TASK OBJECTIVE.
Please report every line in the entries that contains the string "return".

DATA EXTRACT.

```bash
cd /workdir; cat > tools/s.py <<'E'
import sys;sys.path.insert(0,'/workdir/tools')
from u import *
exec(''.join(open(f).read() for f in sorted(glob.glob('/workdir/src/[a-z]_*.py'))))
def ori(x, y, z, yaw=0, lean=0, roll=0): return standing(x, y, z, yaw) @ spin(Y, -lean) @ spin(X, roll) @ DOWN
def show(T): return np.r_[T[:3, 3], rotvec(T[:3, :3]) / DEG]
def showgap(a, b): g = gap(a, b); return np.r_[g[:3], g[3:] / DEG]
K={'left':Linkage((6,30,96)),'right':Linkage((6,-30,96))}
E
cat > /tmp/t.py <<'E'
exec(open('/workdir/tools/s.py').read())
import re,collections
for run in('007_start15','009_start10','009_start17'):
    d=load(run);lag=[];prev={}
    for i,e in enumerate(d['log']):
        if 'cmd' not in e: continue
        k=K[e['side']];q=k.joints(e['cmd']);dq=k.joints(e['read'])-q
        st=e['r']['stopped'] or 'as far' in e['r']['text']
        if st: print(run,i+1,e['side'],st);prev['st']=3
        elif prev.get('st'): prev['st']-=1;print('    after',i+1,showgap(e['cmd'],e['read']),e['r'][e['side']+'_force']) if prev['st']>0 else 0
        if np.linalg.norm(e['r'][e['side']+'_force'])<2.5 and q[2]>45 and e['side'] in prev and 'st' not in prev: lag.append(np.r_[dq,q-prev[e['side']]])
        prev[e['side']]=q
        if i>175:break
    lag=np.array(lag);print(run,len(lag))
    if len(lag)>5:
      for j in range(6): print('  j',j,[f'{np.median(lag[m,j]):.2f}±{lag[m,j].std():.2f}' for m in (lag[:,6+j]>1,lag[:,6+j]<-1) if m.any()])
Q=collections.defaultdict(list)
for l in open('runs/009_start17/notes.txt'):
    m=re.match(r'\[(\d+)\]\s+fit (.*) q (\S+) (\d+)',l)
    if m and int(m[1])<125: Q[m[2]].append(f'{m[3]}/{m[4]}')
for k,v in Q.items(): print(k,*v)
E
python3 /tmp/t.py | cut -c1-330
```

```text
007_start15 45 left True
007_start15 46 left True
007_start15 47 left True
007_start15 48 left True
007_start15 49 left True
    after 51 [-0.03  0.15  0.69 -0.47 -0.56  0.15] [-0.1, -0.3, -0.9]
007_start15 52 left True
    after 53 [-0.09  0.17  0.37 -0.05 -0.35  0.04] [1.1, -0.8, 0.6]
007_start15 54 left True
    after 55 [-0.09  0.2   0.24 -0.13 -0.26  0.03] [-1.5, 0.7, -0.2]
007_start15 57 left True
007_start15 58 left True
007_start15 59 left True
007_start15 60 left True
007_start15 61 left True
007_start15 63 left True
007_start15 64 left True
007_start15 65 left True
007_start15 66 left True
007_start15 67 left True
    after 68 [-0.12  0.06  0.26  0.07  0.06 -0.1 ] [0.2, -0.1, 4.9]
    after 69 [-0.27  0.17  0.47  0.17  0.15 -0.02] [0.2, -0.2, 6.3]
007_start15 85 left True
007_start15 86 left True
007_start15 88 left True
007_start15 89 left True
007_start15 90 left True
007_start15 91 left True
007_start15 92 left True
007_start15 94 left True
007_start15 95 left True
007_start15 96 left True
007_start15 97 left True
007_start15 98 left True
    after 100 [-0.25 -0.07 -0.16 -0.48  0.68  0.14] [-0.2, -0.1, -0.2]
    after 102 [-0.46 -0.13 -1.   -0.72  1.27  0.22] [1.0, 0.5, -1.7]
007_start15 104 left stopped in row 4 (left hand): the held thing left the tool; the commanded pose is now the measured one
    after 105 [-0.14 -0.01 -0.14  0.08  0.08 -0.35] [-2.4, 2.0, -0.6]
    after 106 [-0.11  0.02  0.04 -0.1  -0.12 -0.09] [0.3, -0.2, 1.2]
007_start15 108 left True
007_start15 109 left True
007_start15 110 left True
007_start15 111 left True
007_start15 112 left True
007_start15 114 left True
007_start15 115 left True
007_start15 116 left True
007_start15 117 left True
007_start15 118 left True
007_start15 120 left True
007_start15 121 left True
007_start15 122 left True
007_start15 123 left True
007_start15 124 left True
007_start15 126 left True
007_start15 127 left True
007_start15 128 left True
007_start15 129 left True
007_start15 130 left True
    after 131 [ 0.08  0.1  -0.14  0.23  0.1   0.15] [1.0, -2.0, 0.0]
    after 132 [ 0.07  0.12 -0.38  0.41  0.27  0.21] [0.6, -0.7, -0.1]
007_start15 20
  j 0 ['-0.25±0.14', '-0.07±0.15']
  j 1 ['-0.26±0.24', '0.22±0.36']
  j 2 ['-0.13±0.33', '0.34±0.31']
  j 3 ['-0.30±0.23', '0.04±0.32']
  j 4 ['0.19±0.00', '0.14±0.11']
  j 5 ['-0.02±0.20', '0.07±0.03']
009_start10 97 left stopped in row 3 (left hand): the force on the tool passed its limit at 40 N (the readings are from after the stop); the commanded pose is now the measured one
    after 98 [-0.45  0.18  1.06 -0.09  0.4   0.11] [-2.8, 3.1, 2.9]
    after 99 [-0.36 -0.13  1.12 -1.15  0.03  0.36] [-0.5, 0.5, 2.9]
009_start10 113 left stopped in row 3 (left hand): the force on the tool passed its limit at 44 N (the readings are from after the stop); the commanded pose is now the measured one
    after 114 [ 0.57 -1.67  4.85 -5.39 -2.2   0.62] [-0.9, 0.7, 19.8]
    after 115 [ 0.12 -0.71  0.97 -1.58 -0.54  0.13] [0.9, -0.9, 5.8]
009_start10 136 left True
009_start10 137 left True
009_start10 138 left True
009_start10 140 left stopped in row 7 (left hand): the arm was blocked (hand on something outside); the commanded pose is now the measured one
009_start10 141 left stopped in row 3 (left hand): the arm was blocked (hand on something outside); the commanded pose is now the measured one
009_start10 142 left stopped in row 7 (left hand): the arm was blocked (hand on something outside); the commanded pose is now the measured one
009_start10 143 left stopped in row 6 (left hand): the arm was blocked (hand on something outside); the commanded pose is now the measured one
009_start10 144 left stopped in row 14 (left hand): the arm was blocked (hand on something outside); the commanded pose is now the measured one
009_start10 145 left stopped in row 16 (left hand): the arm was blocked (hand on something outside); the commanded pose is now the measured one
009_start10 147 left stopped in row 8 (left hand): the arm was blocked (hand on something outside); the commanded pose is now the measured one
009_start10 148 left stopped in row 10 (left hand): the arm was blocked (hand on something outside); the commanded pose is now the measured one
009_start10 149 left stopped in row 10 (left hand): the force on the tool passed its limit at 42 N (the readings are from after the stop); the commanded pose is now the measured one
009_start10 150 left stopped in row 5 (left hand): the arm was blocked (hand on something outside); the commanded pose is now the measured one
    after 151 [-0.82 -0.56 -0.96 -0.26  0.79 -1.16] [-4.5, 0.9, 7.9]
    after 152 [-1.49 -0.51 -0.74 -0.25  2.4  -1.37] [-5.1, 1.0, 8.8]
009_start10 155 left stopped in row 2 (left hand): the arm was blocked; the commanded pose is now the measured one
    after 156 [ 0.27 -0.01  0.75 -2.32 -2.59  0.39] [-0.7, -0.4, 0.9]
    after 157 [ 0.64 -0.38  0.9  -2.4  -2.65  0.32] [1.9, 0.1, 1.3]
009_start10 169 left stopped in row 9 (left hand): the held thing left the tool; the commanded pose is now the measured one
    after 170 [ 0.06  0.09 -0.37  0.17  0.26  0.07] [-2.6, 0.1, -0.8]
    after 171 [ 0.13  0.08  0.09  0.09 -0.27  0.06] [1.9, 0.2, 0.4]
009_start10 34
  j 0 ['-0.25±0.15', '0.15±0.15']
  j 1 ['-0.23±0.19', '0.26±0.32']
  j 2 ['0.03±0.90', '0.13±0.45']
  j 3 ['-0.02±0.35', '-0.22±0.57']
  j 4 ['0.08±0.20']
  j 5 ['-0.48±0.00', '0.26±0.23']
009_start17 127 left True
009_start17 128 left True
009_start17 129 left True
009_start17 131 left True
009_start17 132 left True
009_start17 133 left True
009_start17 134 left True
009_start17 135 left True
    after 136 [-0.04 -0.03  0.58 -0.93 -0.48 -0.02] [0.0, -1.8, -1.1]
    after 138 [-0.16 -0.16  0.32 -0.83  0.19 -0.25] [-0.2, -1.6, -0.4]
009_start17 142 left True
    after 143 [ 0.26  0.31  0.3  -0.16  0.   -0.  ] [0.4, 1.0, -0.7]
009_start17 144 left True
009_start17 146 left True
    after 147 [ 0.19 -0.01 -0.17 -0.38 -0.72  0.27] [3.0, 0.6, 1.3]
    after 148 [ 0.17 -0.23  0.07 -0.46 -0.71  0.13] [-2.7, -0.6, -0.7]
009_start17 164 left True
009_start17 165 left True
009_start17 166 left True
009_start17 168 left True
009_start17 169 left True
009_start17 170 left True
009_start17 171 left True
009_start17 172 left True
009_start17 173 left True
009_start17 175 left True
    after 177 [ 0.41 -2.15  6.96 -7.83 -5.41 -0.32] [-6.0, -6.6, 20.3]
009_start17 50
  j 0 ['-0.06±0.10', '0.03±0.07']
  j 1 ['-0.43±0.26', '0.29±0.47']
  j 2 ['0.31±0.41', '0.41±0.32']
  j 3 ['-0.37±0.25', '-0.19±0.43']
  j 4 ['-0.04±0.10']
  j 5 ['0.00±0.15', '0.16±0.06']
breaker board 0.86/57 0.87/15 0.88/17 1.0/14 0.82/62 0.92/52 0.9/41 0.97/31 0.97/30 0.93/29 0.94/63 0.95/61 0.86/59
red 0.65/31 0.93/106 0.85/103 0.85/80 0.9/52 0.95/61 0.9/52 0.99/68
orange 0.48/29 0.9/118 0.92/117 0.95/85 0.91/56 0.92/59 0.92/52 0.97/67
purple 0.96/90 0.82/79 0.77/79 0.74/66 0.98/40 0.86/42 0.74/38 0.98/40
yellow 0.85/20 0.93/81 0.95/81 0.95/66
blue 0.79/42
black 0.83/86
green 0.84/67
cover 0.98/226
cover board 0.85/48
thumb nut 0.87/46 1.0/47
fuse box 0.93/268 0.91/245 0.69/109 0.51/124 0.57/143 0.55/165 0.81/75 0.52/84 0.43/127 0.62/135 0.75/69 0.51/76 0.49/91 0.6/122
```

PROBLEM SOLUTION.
def ori(x, y, z, yaw=0, lean=0, roll=0): return standing(x, y, z, yaw) @ spin(Y, -lean) @ spin(X, roll) @ DOWN
def show(T): return np.r_[T[:3, 3], rotvec(T[:3, :3]) / DEG]
def showgap(a, b): g = gap(a, b); return np.r_[g[:3], g[3:] / DEG]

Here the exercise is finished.